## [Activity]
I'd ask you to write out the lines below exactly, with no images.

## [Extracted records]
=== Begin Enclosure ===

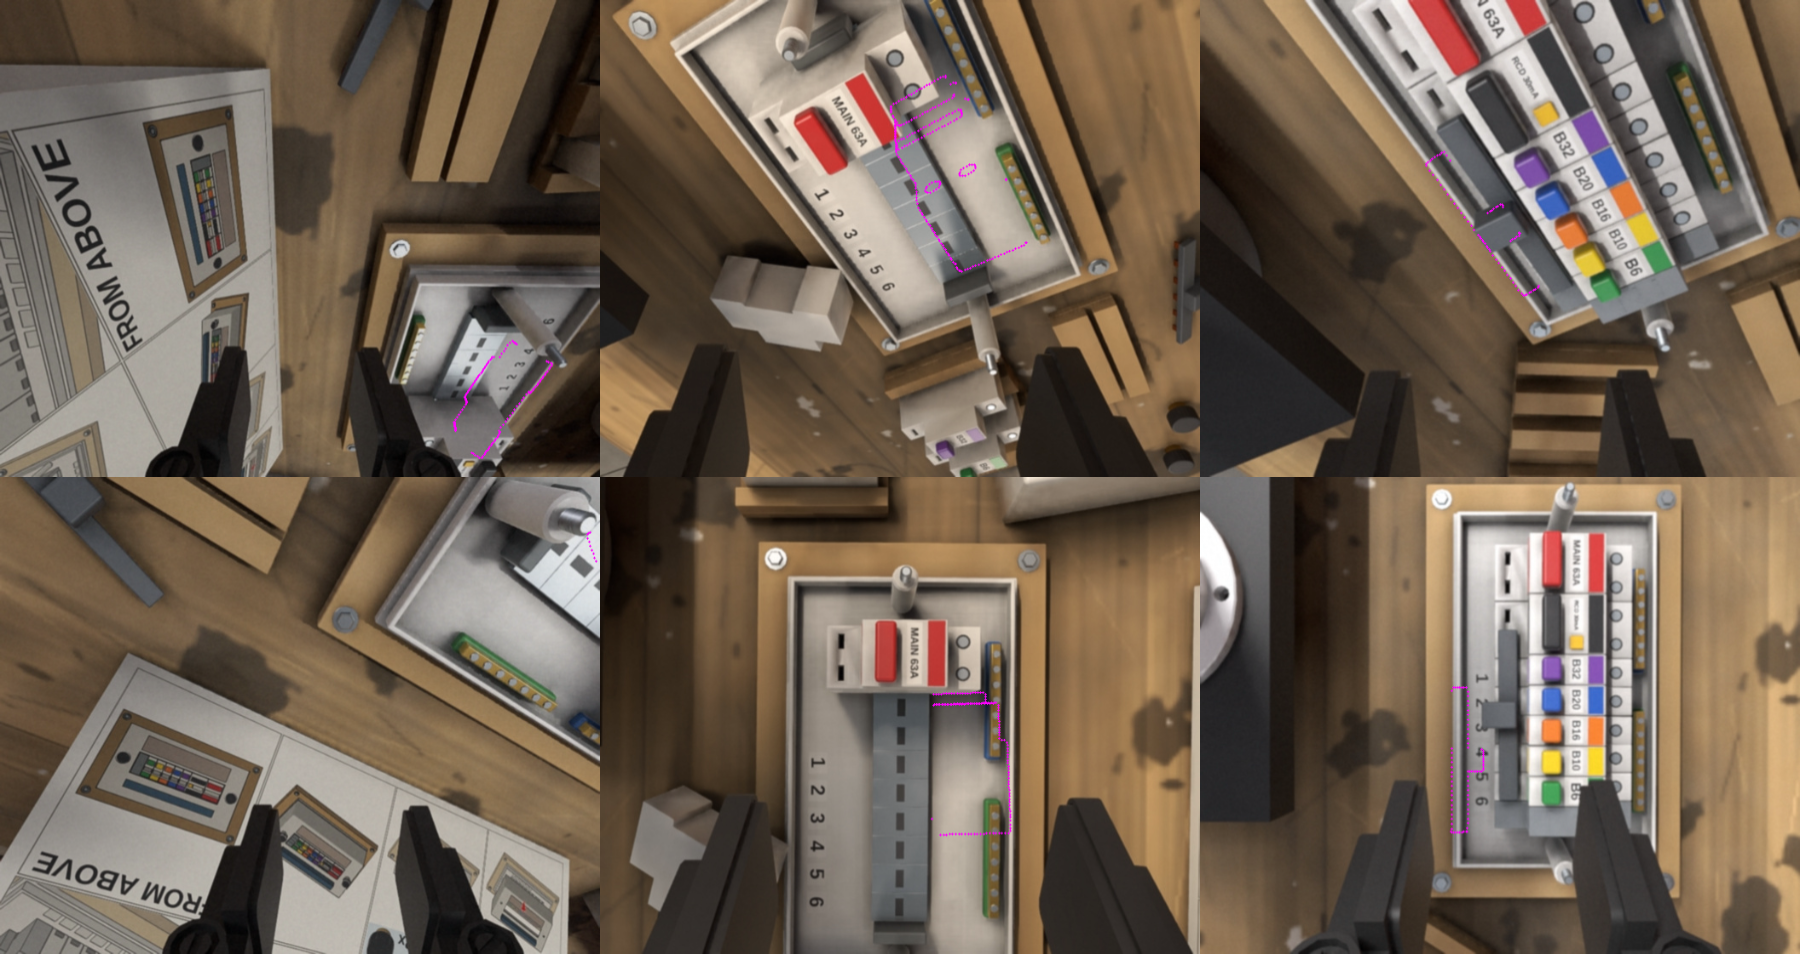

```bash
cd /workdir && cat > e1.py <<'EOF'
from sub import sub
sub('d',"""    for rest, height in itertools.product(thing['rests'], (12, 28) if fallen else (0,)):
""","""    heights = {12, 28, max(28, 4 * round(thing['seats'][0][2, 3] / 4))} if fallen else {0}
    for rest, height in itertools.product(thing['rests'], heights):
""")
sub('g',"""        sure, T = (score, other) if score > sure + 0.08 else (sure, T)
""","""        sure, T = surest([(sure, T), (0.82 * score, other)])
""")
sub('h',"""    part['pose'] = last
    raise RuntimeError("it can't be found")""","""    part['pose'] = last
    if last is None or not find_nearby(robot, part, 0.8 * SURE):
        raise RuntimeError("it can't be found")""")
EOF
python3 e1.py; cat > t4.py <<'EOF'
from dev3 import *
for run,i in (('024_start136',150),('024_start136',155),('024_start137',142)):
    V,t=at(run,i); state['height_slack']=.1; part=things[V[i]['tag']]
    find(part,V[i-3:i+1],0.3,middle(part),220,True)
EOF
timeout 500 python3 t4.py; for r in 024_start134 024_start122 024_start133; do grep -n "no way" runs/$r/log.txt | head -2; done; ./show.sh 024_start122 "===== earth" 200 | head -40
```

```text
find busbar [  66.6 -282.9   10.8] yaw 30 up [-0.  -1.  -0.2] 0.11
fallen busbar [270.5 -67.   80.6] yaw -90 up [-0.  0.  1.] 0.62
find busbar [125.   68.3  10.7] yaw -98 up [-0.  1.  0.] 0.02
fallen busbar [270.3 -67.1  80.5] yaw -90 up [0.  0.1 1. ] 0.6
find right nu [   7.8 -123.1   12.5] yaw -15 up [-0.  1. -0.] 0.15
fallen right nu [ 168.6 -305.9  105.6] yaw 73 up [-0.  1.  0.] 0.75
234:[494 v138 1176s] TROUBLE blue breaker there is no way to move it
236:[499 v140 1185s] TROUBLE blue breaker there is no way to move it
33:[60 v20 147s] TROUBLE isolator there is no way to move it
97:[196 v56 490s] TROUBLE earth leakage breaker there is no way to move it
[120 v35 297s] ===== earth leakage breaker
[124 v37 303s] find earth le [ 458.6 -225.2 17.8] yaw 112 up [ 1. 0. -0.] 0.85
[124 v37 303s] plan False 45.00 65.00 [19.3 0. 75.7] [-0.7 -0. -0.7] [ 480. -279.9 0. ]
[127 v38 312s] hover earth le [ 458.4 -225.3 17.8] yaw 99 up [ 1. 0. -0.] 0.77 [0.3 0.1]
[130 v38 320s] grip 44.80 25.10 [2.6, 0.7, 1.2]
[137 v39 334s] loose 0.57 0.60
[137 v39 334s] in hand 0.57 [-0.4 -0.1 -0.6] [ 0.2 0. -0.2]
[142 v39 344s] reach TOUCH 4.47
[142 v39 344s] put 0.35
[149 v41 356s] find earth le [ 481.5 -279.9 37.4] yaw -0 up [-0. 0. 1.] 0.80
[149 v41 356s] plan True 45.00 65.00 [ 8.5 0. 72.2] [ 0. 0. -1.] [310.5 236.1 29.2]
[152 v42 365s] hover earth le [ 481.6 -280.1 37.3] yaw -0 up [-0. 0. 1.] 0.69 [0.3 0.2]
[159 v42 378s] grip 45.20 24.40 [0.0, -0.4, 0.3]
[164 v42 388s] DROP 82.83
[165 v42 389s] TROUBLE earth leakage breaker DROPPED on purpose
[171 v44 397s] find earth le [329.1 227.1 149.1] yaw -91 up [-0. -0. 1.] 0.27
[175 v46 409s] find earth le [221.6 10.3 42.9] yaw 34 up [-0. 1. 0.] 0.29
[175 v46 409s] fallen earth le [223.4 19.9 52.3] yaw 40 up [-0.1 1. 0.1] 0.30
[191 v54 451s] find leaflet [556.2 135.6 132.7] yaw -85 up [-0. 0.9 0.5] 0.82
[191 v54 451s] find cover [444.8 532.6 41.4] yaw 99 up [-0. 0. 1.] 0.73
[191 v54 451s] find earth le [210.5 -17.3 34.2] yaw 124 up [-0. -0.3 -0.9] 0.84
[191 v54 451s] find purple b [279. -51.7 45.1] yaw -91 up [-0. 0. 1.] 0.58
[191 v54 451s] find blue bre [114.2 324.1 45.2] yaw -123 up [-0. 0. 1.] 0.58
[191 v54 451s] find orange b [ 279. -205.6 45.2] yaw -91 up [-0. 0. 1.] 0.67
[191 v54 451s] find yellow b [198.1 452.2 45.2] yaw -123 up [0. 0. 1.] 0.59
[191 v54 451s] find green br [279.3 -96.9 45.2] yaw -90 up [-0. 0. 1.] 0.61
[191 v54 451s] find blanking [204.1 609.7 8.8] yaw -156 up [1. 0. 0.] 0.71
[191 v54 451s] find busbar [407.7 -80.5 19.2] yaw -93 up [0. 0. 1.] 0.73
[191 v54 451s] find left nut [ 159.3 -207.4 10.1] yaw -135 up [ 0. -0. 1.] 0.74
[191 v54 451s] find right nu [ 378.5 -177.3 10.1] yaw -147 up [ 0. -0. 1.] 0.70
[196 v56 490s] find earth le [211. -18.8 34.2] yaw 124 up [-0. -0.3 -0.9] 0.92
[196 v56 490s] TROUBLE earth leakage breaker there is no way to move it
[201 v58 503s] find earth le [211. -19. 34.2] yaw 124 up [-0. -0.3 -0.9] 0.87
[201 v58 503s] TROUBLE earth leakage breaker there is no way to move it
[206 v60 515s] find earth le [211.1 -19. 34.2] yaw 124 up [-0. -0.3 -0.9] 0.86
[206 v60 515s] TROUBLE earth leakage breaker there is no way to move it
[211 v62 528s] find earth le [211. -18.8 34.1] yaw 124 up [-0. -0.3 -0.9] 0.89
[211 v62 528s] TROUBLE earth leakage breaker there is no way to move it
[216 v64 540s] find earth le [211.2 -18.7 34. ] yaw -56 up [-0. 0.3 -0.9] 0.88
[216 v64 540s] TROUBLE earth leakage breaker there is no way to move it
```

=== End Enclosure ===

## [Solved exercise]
```bash
cd /workdir && cat > e1.py <<'EOF'
from sub import sub
sub('d',"""    for rest, height in itertools.product(thing['rests'], (12, 28) if fallen else (0,)):
""","""    heights = {12, 28, max(28, 4 * round(thing['seats'][0][2, 3] / 4))} if fallen else {0}
    for rest, height in itertools.product(thing['rests'], heights):
""")
sub('g',"""        sure, T = (score, other) if score > sure + 0.08 else (sure, T)
""","""        sure, T = surest([(sure, T), (0.82 * score, other)])
""")
sub('h',"""    part['pose'] = last
    raise RuntimeError("it can't be found")""","""    part['pose'] = last
    if last is None or not find_nearby(robot, part, 0.8 * SURE):
        raise RuntimeError("it can't be found")""")
EOF
python3 e1.py; cat > t4.py <<'EOF'
from dev3 import *
for run,i in (('024_start136',150),('024_start136',155),('024_start137',142)):
    V,t=at(run,i); state['height_slack']=.1; part=things[V[i]['tag']]
    find(part,V[i-3:i+1],0.3,middle(part),220,True)
EOF
timeout 500 python3 t4.py; for r in 024_start134 024_start122 024_start133; do grep -n "no way" runs/$r/log.txt | head -2; done; ./show.sh 024_start122 "===== earth" 200 | head -40
```

```text
find busbar [  66.6 -282.9   10.8] yaw 30 up [-0.  -1.  -0.2] 0.11
fallen busbar [270.5 -67.   80.6] yaw -90 up [-0.  0.  1.] 0.62
find busbar [125.   68.3  10.7] yaw -98 up [-0.  1.  0.] 0.02
fallen busbar [270.3 -67.1  80.5] yaw -90 up [0.  0.1 1. ] 0.6
find right nu [   7.8 -123.1   12.5] yaw -15 up [-0.  1. -0.] 0.15
fallen right nu [ 168.6 -305.9  105.6] yaw 73 up [-0.  1.  0.] 0.75
234:[494 v138 1176s] TROUBLE blue breaker there is no way to move it
236:[499 v140 1185s] TROUBLE blue breaker there is no way to move it
33:[60 v20 147s] TROUBLE isolator there is no way to move it
97:[196 v56 490s] TROUBLE earth leakage breaker there is no way to move it
[120 v35 297s] ===== earth leakage breaker
[124 v37 303s] find earth le [ 458.6 -225.2 17.8] yaw 112 up [ 1. 0. -0.] 0.85
[124 v37 303s] plan False 45.00 65.00 [19.3 0. 75.7] [-0.7 -0. -0.7] [ 480. -279.9 0. ]
[127 v38 312s] hover earth le [ 458.4 -225.3 17.8] yaw 99 up [ 1. 0. -0.] 0.77 [0.3 0.1]
[130 v38 320s] grip 44.80 25.10 [2.6, 0.7, 1.2]
[137 v39 334s] loose 0.57 0.60
[137 v39 334s] in hand 0.57 [-0.4 -0.1 -0.6] [ 0.2 0. -0.2]
[142 v39 344s] reach TOUCH 4.47
[142 v39 344s] put 0.35
[149 v41 356s] find earth le [ 481.5 -279.9 37.4] yaw -0 up [-0. 0. 1.] 0.80
[149 v41 356s] plan True 45.00 65.00 [ 8.5 0. 72.2] [ 0. 0. -1.] [310.5 236.1 29.2]
[152 v42 365s] hover earth le [ 481.6 -280.1 37.3] yaw -0 up [-0. 0. 1.] 0.69 [0.3 0.2]
[159 v42 378s] grip 45.20 24.40 [0.0, -0.4, 0.3]
[164 v42 388s] DROP 82.83
[165 v42 389s] TROUBLE earth leakage breaker DROPPED on purpose
[171 v44 397s] find earth le [329.1 227.1 149.1] yaw -91 up [-0. -0. 1.] 0.27
[175 v46 409s] find earth le [221.6 10.3 42.9] yaw 34 up [-0. 1. 0.] 0.29
[175 v46 409s] fallen earth le [223.4 19.9 52.3] yaw 40 up [-0.1 1. 0.1] 0.30
[191 v54 451s] find leaflet [556.2 135.6 132.7] yaw -85 up [-0. 0.9 0.5] 0.82
[191 v54 451s] find cover [444.8 532.6 41.4] yaw 99 up [-0. 0. 1.] 0.73
[191 v54 451s] find earth le [210.5 -17.3 34.2] yaw 124 up [-0. -0.3 -0.9] 0.84
[191 v54 451s] find purple b [279. -51.7 45.1] yaw -91 up [-0. 0. 1.] 0.58
[191 v54 451s] find blue bre [114.2 324.1 45.2] yaw -123 up [-0. 0. 1.] 0.58
[191 v54 451s] find orange b [ 279. -205.6 45.2] yaw -91 up [-0. 0. 1.] 0.67
[191 v54 451s] find yellow b [198.1 452.2 45.2] yaw -123 up [0. 0. 1.] 0.59
[191 v54 451s] find green br [279.3 -96.9 45.2] yaw -90 up [-0. 0. 1.] 0.61
[191 v54 451s] find blanking [204.1 609.7 8.8] yaw -156 up [1. 0. 0.] 0.71
[191 v54 451s] find busbar [407.7 -80.5 19.2] yaw -93 up [0. 0. 1.] 0.73
[191 v54 451s] find left nut [ 159.3 -207.4 10.1] yaw -135 up [ 0. -0. 1.] 0.74
[191 v54 451s] find right nu [ 378.5 -177.3 10.1] yaw -147 up [ 0. -0. 1.] 0.70
[196 v56 490s] find earth le [211. -18.8 34.2] yaw 124 up [-0. -0.3 -0.9] 0.92
[196 v56 490s] TROUBLE earth leakage breaker there is no way to move it
[201 v58 503s] find earth le [211. -19. 34.2] yaw 124 up [-0. -0.3 -0.9] 0.87
[201 v58 503s] TROUBLE earth leakage breaker there is no way to move it
[206 v60 515s] find earth le [211.1 -19. 34.2] yaw 124 up [-0. -0.3 -0.9] 0.86
[206 v60 515s] TROUBLE earth leakage breaker there is no way to move it
[211 v62 528s] find earth le [211. -18.8 34.1] yaw 124 up [-0. -0.3 -0.9] 0.89
[211 v62 528s] TROUBLE earth leakage breaker there is no way to move it
[216 v64 540s] find earth le [211.2 -18.7 34. ] yaw -56 up [-0. 0.3 -0.9] 0.88
[216 v64 540s] TROUBLE earth leakage breaker there is no way to move it
```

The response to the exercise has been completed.